Another thing we did was, we used saline water to clean his nose 3-4 times a day. This helped him to reduce the congestion in his chest and also made it easier for him to breathe.

Some other developments were loss of hair from behind his ears, swelling in the skin, and ulcers on his nose and tongue too. We were very worried at this stage because it looked like the virus was taking a toll on his health.

Week 4-6

In the fourth week, my cat was still not eating on his own, so we continued to syringe feed him. But he was showing some improvements like he was able to get up and walk around. His fever was also under control and ulcers in his mouth were healing. We continued the medication as prescribed by the vet and also added some home remedies to help him recover faster.

But at this stage, he developed swelling in the joints of his back legs. It was so severe that he was not able to walk properly. So we took him to the vet and he was put on steroids for a week. This helped to reduce the swelling and pain in his joints.

In the fifth week his condition further improved, the ulcers were completely gone and he started to eat on his own. We slowly started to reduce the syringe feeding and he was eating more wet food. His fever was also gone and he was able to walk around without any pain.

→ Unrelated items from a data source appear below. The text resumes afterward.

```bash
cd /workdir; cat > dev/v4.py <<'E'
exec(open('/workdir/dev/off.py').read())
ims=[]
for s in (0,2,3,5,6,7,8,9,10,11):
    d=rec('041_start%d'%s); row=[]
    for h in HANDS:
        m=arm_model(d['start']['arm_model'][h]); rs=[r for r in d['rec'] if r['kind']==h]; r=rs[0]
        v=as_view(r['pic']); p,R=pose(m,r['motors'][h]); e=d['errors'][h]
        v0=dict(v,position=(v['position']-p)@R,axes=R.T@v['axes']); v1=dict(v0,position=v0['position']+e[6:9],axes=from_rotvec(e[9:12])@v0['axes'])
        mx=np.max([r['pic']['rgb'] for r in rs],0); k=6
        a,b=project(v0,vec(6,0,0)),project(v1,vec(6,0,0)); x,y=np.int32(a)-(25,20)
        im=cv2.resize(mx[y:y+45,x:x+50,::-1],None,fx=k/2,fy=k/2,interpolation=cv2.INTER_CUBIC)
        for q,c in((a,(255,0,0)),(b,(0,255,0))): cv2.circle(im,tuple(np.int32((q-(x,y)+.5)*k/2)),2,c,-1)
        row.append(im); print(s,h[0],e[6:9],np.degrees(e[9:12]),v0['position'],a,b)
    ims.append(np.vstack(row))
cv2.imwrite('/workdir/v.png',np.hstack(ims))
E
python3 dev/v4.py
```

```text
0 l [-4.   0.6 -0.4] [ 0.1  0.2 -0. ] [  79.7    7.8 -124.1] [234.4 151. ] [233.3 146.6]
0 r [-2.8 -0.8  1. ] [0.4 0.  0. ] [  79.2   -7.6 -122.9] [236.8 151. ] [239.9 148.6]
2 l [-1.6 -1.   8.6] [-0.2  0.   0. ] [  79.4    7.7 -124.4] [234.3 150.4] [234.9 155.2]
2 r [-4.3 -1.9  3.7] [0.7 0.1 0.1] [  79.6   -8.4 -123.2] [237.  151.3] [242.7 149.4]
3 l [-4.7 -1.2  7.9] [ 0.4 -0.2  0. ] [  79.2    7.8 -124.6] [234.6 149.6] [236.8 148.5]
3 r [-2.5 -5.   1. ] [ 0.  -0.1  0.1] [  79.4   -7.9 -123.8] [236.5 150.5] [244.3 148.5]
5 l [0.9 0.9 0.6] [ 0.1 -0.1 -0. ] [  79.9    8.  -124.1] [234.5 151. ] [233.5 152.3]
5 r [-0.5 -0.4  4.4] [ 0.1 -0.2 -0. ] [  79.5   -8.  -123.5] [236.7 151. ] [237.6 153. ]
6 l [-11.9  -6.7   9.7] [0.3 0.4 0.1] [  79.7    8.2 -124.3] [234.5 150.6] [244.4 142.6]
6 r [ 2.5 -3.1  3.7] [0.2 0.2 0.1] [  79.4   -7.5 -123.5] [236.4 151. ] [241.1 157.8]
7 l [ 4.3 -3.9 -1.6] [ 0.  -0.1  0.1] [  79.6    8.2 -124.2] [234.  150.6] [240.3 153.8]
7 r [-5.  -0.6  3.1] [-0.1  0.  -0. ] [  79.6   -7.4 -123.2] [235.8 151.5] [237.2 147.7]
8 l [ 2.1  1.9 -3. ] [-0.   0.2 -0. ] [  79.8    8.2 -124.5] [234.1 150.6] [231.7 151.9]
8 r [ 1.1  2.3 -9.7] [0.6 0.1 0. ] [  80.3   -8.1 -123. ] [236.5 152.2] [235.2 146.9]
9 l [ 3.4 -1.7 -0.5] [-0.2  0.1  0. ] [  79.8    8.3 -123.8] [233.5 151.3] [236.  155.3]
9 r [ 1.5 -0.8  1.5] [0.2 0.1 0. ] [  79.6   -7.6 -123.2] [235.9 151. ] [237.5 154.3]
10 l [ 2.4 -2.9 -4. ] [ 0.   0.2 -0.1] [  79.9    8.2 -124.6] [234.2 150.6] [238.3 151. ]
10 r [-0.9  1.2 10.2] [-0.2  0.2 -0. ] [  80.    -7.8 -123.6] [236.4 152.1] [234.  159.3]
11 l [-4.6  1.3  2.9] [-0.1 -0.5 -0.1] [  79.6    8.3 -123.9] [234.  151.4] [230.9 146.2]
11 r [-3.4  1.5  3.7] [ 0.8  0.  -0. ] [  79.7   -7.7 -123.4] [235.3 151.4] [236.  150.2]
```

In the sixth week, his condition improved a lot, and he was back to his normal self. He was playing, eating and drinking on his own. His fur also started to grow back and he looked healthy again.

It was a long and difficult journey but we finally made it. I am so thankful that my cat is healthy again and I hope your cat recovers soon too. FCV is a deadly virus but with early detection and proper treatment, your cat can recover completely. So if you see any symptoms of FCV in your cat, take him to the vet immediately. And follow the treatment plan as prescribed. With love and care, your cat will recover soon.

FCV Recovery Journey


How long does a typical calicivirus infection last?

The acute phase of calicivirus infection usually lasts for 3-5 days. However, some cats may have a prolonged illness that can last for weeks or even a couple of months.

How can calicivirus infections be prevented?

There is no specific vaccine available for feline calicivirus, so the best way to prevent infection is to keep your cat indoors and away from other cats. If you must take your cat outside, make sure he is up-to-date on his vaccinations and avoid contact with other cats.

Are other cats in the household at risk of infection?

Yes, other cats in the household are at risk of infection if they come into contact with an infected cat. It is important to keep all cats up-to-date on their vaccinations and to practice good hygiene (e.g., washing hands after handling an infected cat).

Is my family at risk?

No, calicivirus does not affect humans. However, it is important to practice good hygiene (e.g., washing hands after handling an infected cat) to prevent the spread of other diseases.

What are the long-term effects of calicivirus infection?

Most cats recover from calicivirus infection without any long-term effects. However, some cats may develop chronic respiratory disease or recurrent infections. In rare cases, calicivirus infection can be fatal.